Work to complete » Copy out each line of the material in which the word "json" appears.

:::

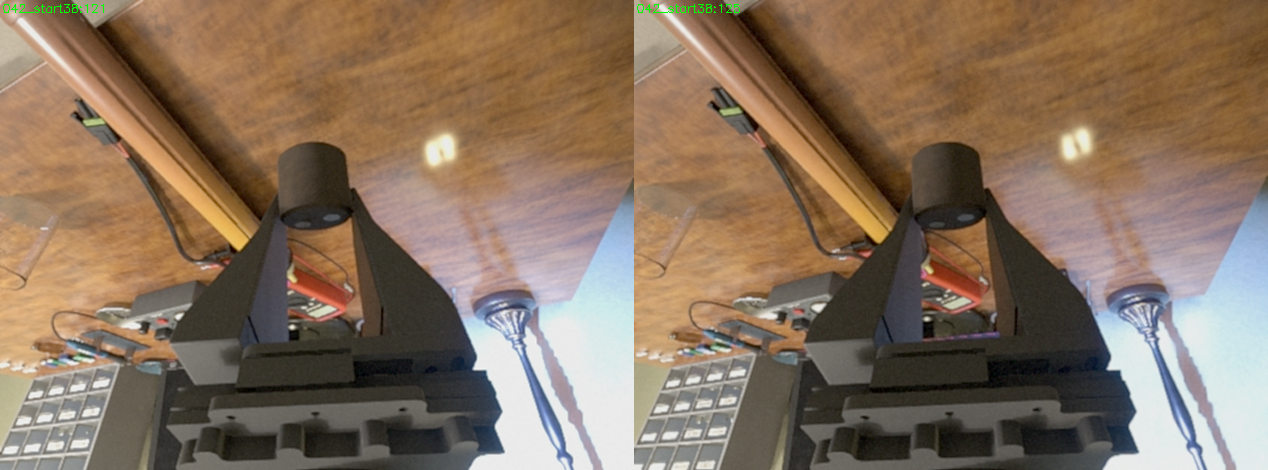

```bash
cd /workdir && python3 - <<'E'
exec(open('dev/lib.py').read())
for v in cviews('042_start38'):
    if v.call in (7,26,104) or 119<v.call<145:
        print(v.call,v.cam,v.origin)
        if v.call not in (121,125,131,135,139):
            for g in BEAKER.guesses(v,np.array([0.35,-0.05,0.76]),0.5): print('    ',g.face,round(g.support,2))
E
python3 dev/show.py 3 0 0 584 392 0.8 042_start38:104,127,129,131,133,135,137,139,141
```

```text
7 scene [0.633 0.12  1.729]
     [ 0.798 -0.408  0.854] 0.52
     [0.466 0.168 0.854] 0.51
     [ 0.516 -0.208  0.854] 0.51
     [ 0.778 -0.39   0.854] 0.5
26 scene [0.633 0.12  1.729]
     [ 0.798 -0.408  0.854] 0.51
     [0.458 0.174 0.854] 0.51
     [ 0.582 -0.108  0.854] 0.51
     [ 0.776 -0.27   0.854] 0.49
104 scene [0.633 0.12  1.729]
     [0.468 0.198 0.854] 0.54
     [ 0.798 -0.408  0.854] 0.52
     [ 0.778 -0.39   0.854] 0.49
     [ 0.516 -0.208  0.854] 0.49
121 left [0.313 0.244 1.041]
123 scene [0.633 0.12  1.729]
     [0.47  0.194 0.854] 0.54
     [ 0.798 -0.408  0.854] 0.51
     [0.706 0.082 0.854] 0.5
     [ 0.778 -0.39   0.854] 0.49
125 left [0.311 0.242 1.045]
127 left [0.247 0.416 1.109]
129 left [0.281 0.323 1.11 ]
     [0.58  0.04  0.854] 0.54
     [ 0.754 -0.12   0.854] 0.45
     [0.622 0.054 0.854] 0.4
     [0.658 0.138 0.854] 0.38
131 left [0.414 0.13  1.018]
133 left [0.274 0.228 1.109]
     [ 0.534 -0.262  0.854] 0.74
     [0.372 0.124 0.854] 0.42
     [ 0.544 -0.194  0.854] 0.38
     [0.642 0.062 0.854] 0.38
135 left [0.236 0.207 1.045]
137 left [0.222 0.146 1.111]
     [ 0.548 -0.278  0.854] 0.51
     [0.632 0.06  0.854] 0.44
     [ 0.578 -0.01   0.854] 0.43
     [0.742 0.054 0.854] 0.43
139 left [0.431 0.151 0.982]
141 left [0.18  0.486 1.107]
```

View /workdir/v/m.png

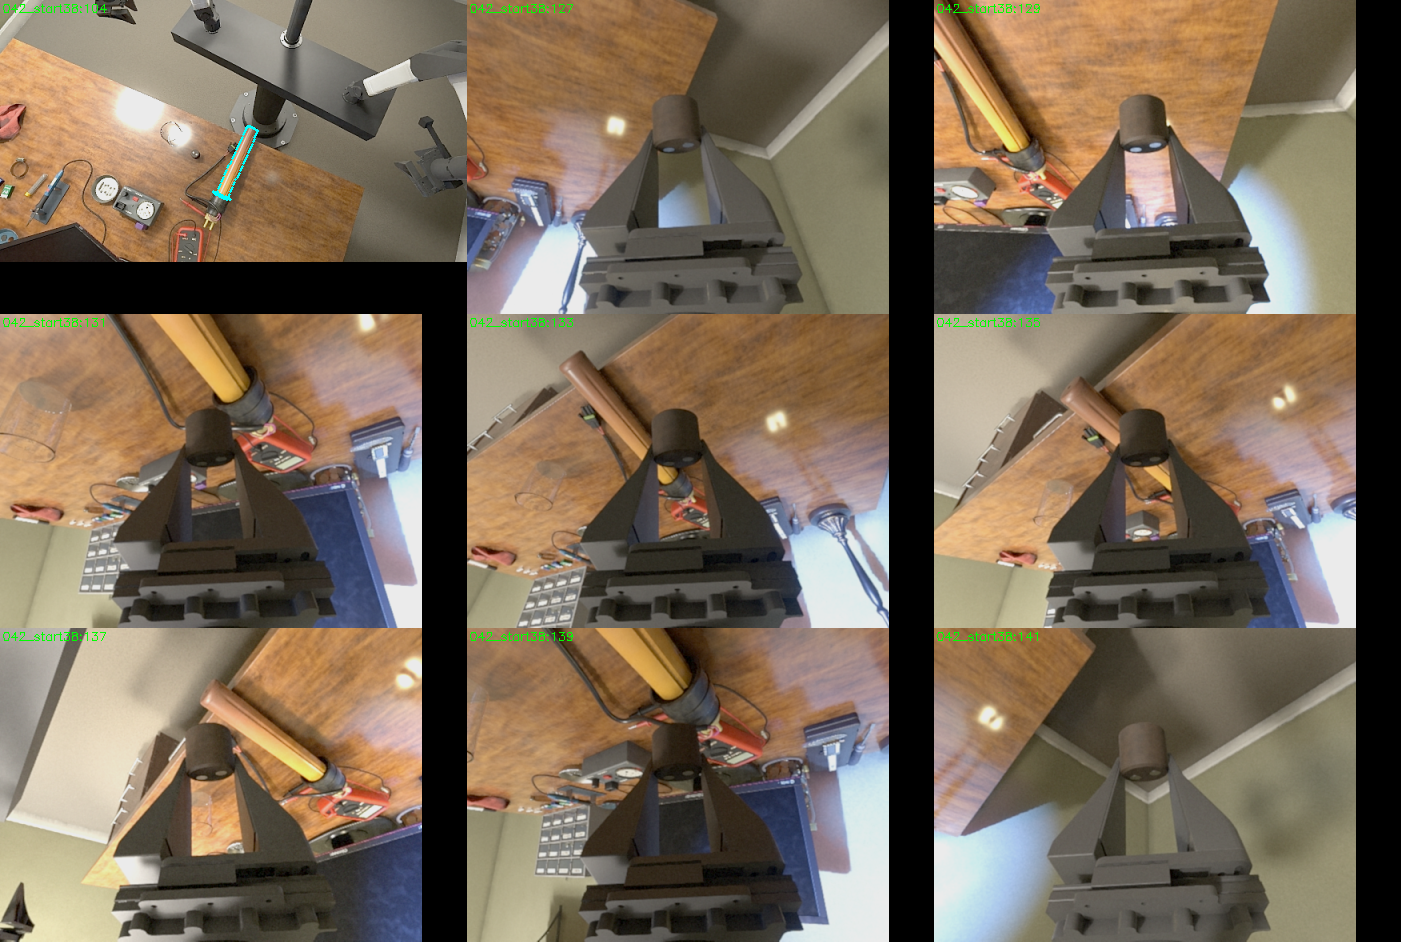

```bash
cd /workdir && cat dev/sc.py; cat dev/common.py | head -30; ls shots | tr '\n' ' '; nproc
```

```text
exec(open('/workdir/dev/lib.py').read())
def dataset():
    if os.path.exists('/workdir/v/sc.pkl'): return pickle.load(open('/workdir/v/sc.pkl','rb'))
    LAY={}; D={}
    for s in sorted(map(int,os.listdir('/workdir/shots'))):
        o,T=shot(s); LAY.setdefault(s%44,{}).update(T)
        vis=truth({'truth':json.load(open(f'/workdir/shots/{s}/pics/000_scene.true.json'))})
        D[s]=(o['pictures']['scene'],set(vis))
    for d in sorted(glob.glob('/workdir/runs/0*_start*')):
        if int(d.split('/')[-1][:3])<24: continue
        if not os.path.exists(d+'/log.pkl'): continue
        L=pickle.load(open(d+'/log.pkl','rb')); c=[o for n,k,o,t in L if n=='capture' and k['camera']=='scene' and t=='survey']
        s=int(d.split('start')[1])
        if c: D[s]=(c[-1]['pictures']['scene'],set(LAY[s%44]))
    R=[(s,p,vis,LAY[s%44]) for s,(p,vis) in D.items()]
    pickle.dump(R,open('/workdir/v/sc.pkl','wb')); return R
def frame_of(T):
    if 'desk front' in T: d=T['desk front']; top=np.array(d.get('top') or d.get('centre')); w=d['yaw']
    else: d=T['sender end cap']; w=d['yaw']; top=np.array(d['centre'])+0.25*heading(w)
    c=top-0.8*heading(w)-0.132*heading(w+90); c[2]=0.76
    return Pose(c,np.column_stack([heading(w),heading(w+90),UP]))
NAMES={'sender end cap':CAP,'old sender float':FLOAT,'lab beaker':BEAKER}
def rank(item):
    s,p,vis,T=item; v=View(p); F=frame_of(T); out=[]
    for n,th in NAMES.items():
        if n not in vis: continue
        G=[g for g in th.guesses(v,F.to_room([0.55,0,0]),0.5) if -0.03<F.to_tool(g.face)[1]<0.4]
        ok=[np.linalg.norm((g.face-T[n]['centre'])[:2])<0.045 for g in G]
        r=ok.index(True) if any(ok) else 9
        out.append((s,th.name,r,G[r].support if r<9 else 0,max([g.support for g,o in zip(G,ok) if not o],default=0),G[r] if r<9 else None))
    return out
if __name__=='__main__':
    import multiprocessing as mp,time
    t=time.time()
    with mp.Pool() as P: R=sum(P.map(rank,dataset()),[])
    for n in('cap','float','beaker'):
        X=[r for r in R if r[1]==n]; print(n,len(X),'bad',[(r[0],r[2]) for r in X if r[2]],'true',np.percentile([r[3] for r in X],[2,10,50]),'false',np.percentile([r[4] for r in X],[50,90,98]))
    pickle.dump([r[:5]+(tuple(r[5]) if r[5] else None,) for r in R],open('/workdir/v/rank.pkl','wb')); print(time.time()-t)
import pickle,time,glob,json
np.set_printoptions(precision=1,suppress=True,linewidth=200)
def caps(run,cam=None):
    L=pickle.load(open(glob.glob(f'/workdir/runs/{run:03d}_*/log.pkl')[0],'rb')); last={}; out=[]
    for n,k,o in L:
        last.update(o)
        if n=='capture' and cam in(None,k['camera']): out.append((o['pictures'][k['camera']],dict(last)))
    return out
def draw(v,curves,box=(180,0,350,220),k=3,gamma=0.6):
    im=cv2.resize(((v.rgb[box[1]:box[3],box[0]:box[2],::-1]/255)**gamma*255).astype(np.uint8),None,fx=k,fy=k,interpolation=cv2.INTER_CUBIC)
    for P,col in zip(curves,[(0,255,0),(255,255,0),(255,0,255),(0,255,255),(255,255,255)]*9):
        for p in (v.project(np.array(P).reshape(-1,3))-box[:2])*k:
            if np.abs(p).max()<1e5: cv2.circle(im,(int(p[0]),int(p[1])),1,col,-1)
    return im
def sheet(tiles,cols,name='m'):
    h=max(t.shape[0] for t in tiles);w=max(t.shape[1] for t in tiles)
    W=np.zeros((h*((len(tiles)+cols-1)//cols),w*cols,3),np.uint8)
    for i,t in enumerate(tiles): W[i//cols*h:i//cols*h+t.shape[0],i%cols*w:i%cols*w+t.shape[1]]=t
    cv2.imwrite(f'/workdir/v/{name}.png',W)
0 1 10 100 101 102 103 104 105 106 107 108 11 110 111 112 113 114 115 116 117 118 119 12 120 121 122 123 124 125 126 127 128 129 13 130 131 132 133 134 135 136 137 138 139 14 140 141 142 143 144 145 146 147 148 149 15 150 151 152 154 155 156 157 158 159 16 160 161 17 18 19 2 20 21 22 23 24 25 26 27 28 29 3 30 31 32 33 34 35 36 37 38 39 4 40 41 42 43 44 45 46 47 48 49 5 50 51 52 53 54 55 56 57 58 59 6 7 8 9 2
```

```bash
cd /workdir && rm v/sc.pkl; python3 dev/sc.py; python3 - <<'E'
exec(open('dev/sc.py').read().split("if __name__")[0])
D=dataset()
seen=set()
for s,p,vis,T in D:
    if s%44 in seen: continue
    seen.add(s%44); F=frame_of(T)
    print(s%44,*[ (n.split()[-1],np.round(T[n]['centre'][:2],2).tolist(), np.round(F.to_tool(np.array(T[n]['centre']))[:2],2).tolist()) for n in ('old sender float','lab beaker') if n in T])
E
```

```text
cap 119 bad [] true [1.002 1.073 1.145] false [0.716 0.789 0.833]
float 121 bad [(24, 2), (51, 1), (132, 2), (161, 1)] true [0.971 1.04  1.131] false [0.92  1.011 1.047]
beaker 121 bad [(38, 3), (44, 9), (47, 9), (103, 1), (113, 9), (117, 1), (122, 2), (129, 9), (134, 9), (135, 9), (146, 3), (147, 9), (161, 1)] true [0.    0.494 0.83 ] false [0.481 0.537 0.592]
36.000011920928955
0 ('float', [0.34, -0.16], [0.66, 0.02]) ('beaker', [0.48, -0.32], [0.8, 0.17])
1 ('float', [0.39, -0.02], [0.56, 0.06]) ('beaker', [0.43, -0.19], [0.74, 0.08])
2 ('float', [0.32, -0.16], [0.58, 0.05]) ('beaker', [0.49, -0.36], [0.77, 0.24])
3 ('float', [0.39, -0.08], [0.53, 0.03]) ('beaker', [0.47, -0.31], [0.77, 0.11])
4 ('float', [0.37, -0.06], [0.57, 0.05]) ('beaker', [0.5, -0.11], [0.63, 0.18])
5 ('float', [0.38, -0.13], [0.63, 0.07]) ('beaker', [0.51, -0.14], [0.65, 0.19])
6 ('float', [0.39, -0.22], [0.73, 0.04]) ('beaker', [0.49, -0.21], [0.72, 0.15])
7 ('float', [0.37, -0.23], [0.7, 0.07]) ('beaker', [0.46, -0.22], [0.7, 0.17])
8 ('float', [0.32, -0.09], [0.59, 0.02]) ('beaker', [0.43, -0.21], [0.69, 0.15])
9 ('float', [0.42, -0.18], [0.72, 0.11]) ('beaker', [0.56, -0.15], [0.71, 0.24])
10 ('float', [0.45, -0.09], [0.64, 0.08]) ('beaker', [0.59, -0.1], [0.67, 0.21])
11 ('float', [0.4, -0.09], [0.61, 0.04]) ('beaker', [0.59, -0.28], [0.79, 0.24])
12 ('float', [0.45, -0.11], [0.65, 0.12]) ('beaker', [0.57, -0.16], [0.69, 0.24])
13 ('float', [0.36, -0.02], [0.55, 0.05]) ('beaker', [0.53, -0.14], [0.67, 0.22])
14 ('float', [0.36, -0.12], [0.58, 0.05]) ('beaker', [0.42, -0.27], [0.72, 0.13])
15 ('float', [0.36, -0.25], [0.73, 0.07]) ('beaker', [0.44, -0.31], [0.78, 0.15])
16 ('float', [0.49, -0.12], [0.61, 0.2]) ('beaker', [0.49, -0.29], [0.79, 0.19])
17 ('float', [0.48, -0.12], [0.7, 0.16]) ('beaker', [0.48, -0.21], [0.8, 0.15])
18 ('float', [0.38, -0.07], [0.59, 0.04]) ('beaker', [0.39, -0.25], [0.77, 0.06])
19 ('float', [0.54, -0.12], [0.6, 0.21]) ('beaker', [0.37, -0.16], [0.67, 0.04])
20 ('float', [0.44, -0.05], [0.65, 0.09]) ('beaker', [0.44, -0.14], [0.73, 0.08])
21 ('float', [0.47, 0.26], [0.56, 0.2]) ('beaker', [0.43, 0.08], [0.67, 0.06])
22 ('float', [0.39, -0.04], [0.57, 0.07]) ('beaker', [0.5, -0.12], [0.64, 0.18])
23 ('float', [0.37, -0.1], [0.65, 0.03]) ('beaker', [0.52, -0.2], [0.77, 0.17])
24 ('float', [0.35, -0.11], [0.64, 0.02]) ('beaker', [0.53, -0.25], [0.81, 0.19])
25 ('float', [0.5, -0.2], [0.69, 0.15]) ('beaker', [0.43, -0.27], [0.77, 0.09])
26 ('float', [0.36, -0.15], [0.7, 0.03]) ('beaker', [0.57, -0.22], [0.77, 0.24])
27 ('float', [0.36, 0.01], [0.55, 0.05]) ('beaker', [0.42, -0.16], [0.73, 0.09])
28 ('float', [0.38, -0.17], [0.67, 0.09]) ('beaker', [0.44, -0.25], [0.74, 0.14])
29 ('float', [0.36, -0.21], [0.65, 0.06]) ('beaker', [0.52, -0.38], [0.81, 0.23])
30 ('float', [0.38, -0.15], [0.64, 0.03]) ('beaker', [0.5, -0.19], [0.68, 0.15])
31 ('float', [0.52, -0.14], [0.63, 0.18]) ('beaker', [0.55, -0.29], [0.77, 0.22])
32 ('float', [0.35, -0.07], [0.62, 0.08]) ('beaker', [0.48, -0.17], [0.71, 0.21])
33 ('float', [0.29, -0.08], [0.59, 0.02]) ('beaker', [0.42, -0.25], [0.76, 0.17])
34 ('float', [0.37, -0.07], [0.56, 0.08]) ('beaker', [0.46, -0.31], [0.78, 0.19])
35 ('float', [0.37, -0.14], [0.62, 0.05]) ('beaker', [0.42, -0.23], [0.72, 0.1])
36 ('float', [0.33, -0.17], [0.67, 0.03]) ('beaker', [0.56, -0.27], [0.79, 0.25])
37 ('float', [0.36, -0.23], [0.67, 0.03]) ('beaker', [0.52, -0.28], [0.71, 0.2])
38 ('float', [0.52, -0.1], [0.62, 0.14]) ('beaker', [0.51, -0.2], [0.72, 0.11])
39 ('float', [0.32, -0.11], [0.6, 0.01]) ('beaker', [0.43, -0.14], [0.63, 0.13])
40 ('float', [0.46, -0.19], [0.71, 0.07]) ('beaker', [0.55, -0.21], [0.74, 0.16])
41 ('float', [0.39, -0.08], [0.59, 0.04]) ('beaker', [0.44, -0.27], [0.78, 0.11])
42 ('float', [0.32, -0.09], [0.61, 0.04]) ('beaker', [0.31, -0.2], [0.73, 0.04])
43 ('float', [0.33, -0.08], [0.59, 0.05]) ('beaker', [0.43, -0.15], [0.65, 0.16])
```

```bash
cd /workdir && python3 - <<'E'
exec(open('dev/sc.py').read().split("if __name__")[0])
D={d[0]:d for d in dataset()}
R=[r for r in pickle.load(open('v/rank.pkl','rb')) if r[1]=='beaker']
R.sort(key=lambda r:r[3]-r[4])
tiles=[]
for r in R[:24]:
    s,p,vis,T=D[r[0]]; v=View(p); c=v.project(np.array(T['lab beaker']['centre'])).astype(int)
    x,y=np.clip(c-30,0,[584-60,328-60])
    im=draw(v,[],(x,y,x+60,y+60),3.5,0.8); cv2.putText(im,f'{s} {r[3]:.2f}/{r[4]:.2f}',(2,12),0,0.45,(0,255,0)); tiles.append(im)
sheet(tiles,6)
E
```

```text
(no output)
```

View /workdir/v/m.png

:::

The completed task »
        vis=truth({'truth':json.load(open(f'/workdir/shots/{s}/pics/000_scene.true.json'))})
import pickle,time,glob,json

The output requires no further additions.